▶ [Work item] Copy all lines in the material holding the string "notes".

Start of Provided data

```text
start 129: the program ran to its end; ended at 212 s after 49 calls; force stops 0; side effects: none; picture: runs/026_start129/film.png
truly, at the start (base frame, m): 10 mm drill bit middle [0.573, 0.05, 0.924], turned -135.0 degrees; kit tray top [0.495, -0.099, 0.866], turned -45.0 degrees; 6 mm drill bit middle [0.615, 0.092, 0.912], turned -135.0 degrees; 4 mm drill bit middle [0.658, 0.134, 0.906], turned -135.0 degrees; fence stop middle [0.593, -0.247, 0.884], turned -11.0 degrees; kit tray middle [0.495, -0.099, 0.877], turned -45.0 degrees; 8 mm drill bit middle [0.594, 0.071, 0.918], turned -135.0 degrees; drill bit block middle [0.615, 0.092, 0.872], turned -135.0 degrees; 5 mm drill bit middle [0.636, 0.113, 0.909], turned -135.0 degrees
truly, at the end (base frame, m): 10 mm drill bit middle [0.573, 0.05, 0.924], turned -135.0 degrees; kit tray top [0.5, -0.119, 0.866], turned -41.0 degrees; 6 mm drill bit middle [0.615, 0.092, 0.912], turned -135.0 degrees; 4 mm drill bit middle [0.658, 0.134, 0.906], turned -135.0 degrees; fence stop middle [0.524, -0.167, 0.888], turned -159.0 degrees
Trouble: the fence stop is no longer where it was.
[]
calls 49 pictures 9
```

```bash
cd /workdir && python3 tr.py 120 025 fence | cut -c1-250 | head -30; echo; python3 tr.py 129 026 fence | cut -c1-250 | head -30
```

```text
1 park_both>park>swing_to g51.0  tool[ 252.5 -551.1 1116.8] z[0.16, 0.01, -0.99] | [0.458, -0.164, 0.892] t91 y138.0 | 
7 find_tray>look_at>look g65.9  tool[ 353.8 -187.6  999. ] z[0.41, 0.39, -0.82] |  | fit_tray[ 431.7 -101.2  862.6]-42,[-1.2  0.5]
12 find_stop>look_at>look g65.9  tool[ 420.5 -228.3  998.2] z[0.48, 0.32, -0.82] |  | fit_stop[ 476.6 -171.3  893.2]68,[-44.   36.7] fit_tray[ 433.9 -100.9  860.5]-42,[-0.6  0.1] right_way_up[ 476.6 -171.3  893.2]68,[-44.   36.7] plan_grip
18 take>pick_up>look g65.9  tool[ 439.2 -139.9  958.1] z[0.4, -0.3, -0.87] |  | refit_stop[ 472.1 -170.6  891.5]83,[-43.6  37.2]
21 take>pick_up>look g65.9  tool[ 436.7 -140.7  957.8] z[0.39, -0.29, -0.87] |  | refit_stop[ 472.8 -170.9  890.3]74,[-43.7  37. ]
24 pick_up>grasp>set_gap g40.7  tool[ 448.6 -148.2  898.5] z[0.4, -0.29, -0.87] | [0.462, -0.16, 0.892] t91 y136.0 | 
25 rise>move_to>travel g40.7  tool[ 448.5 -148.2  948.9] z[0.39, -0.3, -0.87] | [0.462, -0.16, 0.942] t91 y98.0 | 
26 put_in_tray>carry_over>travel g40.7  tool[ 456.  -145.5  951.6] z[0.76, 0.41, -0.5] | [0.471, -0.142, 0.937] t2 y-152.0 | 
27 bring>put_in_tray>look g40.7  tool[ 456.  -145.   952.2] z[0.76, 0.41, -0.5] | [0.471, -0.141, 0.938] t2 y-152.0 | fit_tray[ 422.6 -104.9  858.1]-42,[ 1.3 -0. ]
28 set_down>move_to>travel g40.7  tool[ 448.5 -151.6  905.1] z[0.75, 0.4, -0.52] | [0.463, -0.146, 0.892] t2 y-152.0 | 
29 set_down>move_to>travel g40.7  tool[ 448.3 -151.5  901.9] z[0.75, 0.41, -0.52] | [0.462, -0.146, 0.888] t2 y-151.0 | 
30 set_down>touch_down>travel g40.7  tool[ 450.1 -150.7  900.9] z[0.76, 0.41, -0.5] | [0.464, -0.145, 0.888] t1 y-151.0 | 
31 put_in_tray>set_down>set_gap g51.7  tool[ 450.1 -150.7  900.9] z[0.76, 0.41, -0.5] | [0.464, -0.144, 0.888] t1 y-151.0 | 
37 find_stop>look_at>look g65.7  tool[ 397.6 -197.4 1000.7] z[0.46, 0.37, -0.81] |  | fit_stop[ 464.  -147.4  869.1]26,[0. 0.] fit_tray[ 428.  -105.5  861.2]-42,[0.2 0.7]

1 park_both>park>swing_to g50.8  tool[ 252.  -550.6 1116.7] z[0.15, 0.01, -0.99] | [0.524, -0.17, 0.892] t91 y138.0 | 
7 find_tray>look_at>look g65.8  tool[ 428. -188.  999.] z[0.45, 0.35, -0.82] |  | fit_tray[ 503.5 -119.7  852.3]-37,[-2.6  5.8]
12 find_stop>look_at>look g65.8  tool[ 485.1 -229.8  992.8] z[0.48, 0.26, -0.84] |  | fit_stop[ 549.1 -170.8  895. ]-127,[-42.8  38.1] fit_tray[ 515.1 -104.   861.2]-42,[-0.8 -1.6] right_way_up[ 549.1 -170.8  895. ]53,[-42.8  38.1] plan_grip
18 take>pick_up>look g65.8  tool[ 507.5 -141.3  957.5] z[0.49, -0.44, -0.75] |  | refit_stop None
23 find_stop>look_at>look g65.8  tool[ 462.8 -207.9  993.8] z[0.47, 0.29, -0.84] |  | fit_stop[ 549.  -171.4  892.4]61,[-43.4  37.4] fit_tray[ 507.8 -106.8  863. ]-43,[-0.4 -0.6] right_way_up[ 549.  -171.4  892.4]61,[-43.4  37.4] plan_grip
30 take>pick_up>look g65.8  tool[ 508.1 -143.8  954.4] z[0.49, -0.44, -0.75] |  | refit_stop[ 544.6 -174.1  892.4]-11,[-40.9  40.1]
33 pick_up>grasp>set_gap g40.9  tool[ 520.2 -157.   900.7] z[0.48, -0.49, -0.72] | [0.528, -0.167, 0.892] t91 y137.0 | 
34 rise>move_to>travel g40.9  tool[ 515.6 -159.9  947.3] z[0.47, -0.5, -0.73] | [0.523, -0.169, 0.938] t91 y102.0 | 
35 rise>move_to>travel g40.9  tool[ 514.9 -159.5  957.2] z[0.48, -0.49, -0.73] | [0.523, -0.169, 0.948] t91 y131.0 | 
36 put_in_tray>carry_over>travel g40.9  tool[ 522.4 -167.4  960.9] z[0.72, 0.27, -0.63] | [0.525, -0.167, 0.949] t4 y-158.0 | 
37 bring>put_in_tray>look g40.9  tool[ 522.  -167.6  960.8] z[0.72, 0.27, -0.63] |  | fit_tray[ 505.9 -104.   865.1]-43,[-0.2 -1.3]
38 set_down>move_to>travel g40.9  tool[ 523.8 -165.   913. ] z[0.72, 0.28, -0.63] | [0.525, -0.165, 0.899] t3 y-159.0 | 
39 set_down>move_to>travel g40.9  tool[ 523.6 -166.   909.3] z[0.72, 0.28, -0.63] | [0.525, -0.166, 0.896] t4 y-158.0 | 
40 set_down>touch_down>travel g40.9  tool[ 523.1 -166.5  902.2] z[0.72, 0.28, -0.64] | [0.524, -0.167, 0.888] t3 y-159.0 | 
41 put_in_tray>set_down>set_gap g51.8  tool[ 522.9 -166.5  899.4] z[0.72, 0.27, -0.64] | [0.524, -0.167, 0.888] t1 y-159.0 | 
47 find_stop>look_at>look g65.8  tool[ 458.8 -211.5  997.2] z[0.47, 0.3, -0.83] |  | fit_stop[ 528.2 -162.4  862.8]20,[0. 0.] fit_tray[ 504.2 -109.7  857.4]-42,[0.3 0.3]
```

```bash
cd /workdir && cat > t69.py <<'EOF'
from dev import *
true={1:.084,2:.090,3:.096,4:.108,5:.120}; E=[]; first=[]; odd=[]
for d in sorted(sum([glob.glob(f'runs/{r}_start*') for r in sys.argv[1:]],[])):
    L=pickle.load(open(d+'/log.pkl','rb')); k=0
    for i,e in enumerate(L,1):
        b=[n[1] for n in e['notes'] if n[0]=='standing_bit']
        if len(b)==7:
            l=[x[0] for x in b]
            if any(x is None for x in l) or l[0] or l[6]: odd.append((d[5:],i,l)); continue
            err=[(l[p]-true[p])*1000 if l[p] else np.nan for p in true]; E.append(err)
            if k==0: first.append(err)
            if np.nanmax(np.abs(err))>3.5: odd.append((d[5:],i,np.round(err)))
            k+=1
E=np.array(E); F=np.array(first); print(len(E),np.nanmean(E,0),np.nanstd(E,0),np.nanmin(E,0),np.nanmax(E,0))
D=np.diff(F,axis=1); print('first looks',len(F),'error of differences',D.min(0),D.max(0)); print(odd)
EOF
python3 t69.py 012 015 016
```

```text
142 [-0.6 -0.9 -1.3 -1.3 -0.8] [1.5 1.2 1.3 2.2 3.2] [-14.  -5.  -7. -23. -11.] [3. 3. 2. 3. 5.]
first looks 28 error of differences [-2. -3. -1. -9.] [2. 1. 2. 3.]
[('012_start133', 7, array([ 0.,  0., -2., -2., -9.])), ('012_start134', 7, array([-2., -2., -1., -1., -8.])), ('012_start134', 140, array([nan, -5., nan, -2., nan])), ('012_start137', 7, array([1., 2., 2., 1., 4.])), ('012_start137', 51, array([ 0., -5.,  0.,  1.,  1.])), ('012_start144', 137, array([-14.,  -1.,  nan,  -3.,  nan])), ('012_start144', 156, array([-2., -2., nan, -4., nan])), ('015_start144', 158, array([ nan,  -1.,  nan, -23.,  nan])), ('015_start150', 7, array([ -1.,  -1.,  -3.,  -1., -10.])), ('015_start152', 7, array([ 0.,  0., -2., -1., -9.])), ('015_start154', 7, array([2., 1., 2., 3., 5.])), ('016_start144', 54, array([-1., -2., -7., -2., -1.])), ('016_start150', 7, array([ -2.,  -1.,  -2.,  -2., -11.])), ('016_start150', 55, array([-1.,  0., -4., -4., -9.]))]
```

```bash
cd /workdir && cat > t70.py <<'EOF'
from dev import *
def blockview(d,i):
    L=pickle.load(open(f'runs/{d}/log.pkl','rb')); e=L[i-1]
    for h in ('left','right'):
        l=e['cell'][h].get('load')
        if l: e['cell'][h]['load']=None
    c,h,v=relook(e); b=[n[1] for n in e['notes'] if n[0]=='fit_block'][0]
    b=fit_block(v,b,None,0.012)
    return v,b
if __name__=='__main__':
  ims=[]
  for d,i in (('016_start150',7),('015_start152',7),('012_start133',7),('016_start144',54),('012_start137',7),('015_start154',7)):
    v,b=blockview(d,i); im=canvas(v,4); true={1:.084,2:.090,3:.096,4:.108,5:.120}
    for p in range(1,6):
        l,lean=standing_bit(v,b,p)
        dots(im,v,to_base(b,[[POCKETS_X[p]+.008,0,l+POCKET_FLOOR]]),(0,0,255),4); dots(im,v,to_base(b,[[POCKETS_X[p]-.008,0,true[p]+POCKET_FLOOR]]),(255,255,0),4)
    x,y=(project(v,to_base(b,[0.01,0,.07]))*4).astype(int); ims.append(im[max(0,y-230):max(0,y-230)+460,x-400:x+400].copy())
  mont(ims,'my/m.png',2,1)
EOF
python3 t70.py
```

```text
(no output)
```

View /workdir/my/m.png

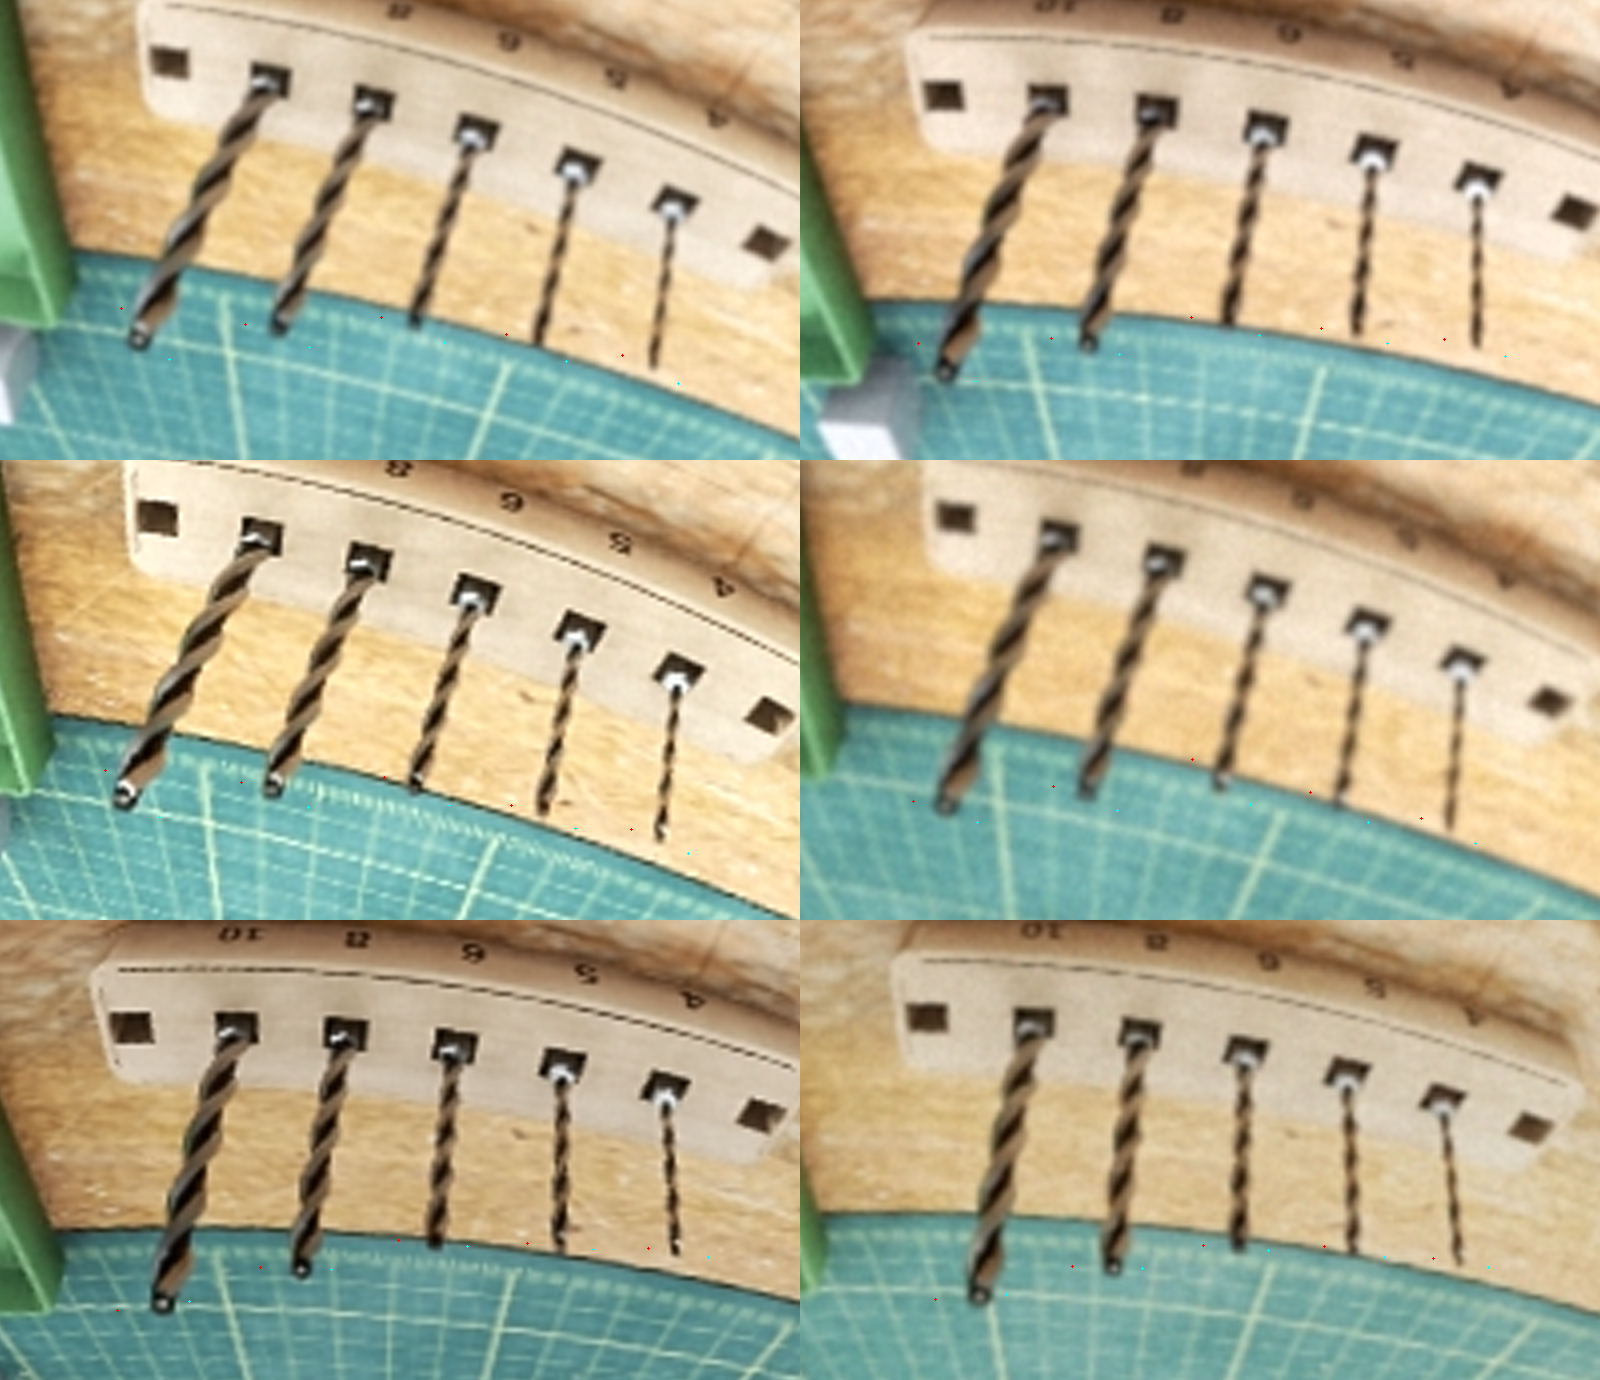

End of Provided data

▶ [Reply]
        b=[n[1] for n in e['notes'] if n[0]=='standing_bit']
    c,h,v=relook(e); b=[n[1] for n in e['notes'] if n[0]=='fit_block'][0]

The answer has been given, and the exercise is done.